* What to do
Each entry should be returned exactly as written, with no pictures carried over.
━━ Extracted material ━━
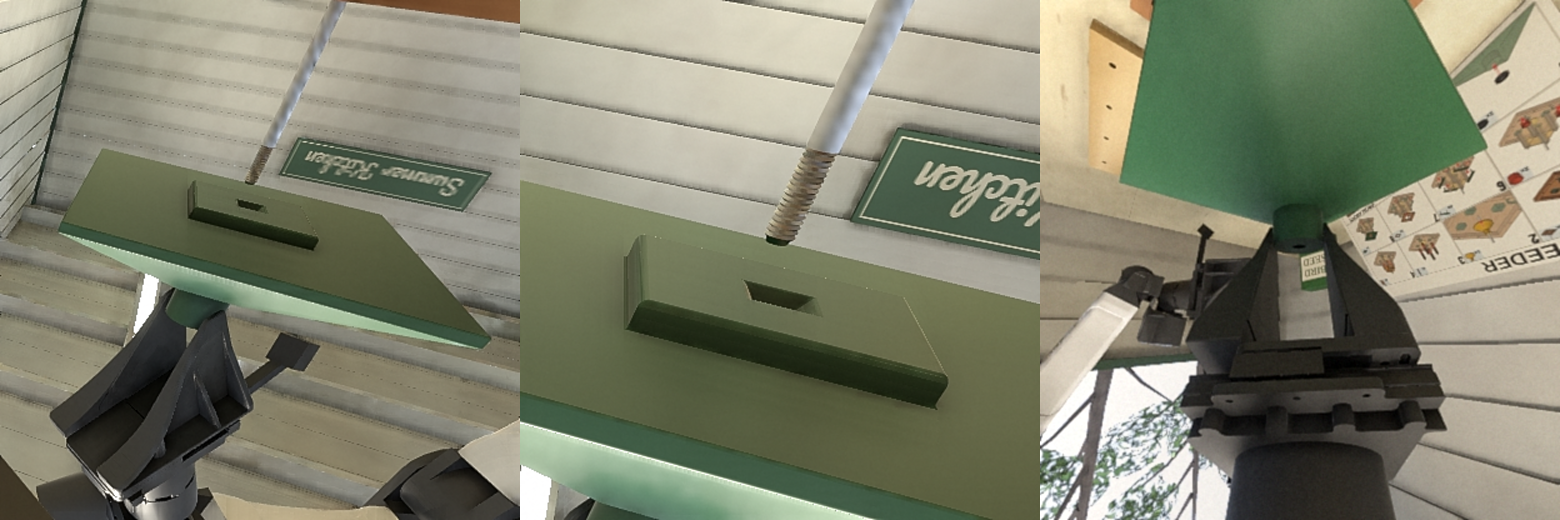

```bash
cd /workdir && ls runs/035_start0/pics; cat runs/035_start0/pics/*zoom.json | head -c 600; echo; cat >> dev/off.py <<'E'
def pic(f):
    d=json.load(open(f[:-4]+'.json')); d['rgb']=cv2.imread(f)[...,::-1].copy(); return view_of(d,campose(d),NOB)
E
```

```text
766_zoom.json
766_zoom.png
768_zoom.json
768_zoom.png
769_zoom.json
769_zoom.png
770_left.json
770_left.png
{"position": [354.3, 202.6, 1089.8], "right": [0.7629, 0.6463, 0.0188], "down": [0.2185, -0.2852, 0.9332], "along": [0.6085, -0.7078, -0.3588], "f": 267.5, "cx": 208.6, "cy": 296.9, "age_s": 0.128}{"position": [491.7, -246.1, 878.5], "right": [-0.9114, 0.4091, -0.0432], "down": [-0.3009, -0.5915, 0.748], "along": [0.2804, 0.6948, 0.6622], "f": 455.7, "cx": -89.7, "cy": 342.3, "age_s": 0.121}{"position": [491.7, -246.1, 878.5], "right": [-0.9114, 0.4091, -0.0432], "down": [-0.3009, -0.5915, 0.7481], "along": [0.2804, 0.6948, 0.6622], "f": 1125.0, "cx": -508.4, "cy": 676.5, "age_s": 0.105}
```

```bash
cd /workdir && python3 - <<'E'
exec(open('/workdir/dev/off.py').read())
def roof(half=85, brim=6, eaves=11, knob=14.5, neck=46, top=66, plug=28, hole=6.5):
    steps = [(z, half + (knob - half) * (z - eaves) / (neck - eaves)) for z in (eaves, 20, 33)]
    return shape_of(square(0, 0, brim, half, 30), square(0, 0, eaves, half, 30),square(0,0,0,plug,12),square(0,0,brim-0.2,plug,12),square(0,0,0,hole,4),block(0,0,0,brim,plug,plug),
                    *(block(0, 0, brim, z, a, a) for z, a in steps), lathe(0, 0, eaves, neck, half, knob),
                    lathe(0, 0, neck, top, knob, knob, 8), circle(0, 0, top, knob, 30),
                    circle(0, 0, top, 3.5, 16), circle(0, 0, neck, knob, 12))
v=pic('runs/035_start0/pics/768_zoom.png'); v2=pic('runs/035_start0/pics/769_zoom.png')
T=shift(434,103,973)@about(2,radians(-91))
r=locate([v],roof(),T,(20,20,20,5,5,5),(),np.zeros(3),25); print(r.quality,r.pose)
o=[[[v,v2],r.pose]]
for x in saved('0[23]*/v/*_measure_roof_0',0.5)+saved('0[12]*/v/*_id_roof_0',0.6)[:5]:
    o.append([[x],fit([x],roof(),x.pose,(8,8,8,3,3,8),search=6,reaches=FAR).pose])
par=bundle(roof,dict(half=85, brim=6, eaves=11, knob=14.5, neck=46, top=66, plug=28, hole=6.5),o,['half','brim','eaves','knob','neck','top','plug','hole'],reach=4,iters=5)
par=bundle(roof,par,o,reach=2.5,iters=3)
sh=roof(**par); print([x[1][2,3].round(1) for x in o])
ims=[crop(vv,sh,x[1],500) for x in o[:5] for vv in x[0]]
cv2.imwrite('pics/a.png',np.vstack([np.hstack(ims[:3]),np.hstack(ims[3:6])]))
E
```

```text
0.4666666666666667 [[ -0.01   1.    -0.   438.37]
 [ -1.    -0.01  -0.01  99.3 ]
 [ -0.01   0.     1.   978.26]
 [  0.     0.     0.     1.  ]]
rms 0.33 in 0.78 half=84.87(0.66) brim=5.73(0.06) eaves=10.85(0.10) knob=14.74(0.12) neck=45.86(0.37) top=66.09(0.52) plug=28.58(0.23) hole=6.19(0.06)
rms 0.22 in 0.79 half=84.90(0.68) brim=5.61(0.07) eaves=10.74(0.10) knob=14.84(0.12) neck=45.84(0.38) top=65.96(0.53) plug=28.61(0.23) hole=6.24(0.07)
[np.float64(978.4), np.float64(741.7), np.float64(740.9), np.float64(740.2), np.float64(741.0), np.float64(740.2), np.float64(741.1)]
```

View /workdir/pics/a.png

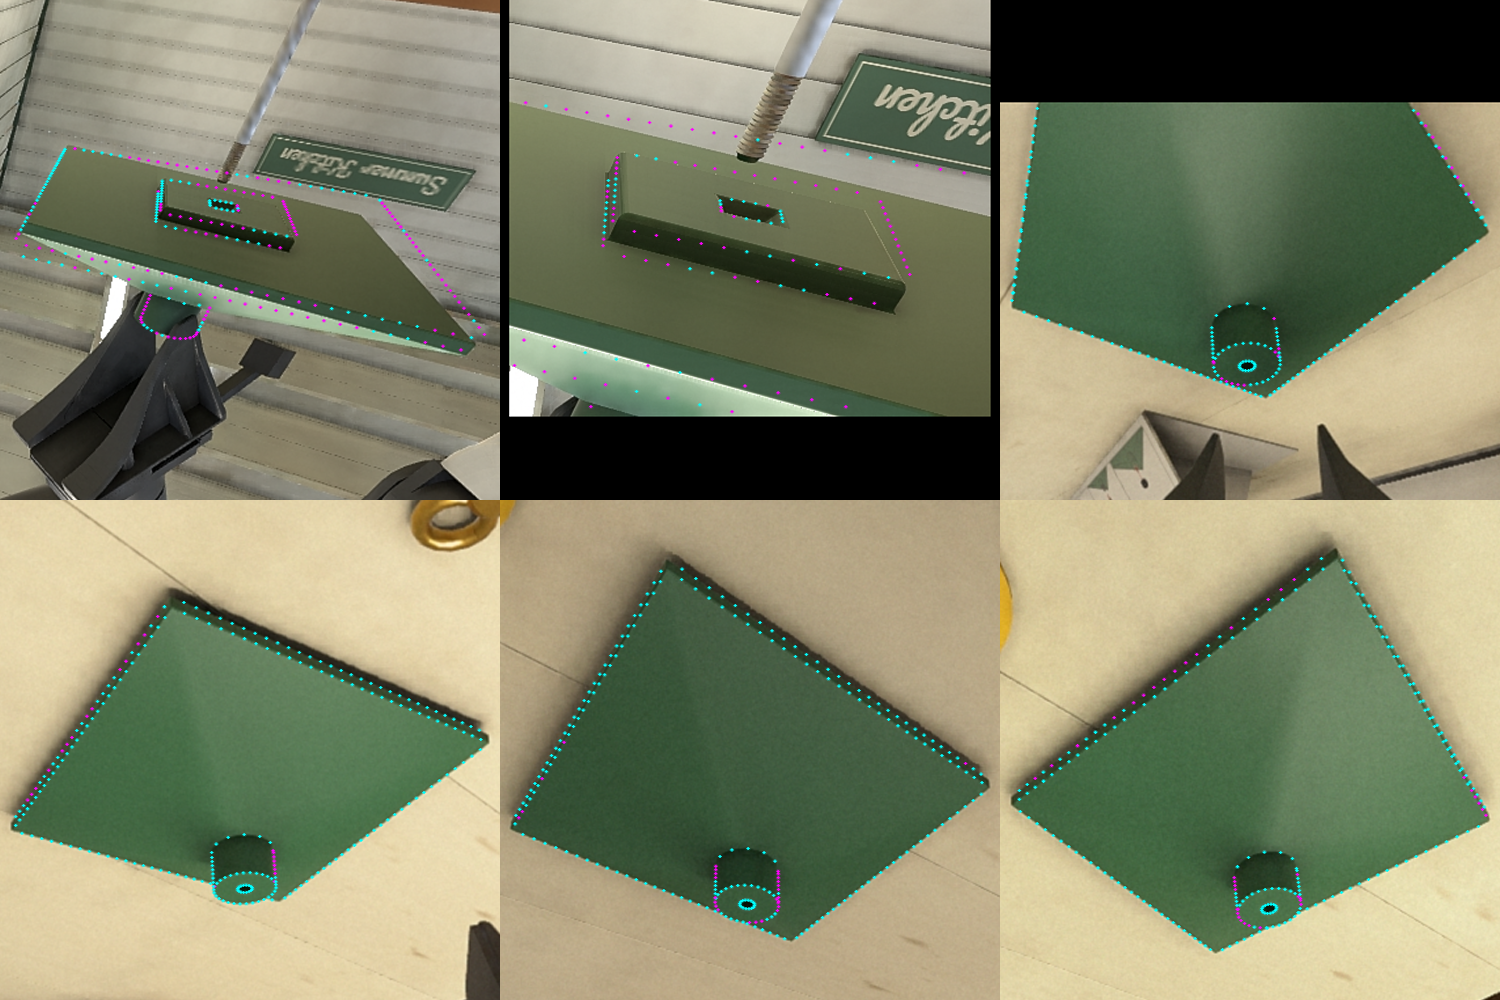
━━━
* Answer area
```bash
cd /workdir && ls runs/035_start0/pics; cat runs/035_start0/pics/*zoom.json | head -c 600; echo; cat >> dev/off.py <<'E'
def pic(f):
    d=json.load(open(f[:-4]+'.json')); d['rgb']=cv2.imread(f)[...,::-1].copy(); return view_of(d,campose(d),NOB)
E
```

```text
766_zoom.json
766_zoom.png
768_zoom.json
768_zoom.png
769_zoom.json
769_zoom.png
770_left.json
770_left.png
{"position": [354.3, 202.6, 1089.8], "right": [0.7629, 0.6463, 0.0188], "down": [0.2185, -0.2852, 0.9332], "along": [0.6085, -0.7078, -0.3588], "f": 267.5, "cx": 208.6, "cy": 296.9, "age_s": 0.128}{"position": [491.7, -246.1, 878.5], "right": [-0.9114, 0.4091, -0.0432], "down": [-0.3009, -0.5915, 0.748], "along": [0.2804, 0.6948, 0.6622], "f": 455.7, "cx": -89.7, "cy": 342.3, "age_s": 0.121}{"position": [491.7, -246.1, 878.5], "right": [-0.9114, 0.4091, -0.0432], "down": [-0.3009, -0.5915, 0.7481], "along": [0.2804, 0.6948, 0.6622], "f": 1125.0, "cx": -508.4, "cy": 676.5, "age_s": 0.105}
```

```bash
cd /workdir && python3 - <<'E'
exec(open('/workdir/dev/off.py').read())
def roof(half=85, brim=6, eaves=11, knob=14.5, neck=46, top=66, plug=28, hole=6.5):
    steps = [(z, half + (knob - half) * (z - eaves) / (neck - eaves)) for z in (eaves, 20, 33)]
    return shape_of(square(0, 0, brim, half, 30), square(0, 0, eaves, half, 30),square(0,0,0,plug,12),square(0,0,brim-0.2,plug,12),square(0,0,0,hole,4),block(0,0,0,brim,plug,plug),
                    *(block(0, 0, brim, z, a, a) for z, a in steps), lathe(0, 0, eaves, neck, half, knob),
                    lathe(0, 0, neck, top, knob, knob, 8), circle(0, 0, top, knob, 30),
                    circle(0, 0, top, 3.5, 16), circle(0, 0, neck, knob, 12))
v=pic('runs/035_start0/pics/768_zoom.png'); v2=pic('runs/035_start0/pics/769_zoom.png')
T=shift(434,103,973)@about(2,radians(-91))
r=locate([v],roof(),T,(20,20,20,5,5,5),(),np.zeros(3),25); print(r.quality,r.pose)
o=[[[v,v2],r.pose]]
for x in saved('0[23]*/v/*_measure_roof_0',0.5)+saved('0[12]*/v/*_id_roof_0',0.6)[:5]:
    o.append([[x],fit([x],roof(),x.pose,(8,8,8,3,3,8),search=6,reaches=FAR).pose])
par=bundle(roof,dict(half=85, brim=6, eaves=11, knob=14.5, neck=46, top=66, plug=28, hole=6.5),o,['half','brim','eaves','knob','neck','top','plug','hole'],reach=4,iters=5)
par=bundle(roof,par,o,reach=2.5,iters=3)
sh=roof(**par); print([x[1][2,3].round(1) for x in o])
ims=[crop(vv,sh,x[1],500) for x in o[:5] for vv in x[0]]
cv2.imwrite('pics/a.png',np.vstack([np.hstack(ims[:3]),np.hstack(ims[3:6])]))
E
```

```text
0.4666666666666667 [[ -0.01   1.    -0.   438.37]
 [ -1.    -0.01  -0.01  99.3 ]
 [ -0.01   0.     1.   978.26]
 [  0.     0.     0.     1.  ]]
rms 0.33 in 0.78 half=84.87(0.66) brim=5.73(0.06) eaves=10.85(0.10) knob=14.74(0.12) neck=45.86(0.37) top=66.09(0.52) plug=28.58(0.23) hole=6.19(0.06)
rms 0.22 in 0.79 half=84.90(0.68) brim=5.61(0.07) eaves=10.74(0.10) knob=14.84(0.12) neck=45.84(0.38) top=65.96(0.53) plug=28.61(0.23) hole=6.24(0.07)
[np.float64(978.4), np.float64(741.7), np.float64(740.9), np.float64(740.2), np.float64(741.0), np.float64(740.2), np.float64(741.1)]
```

View /workdir/pics/a.png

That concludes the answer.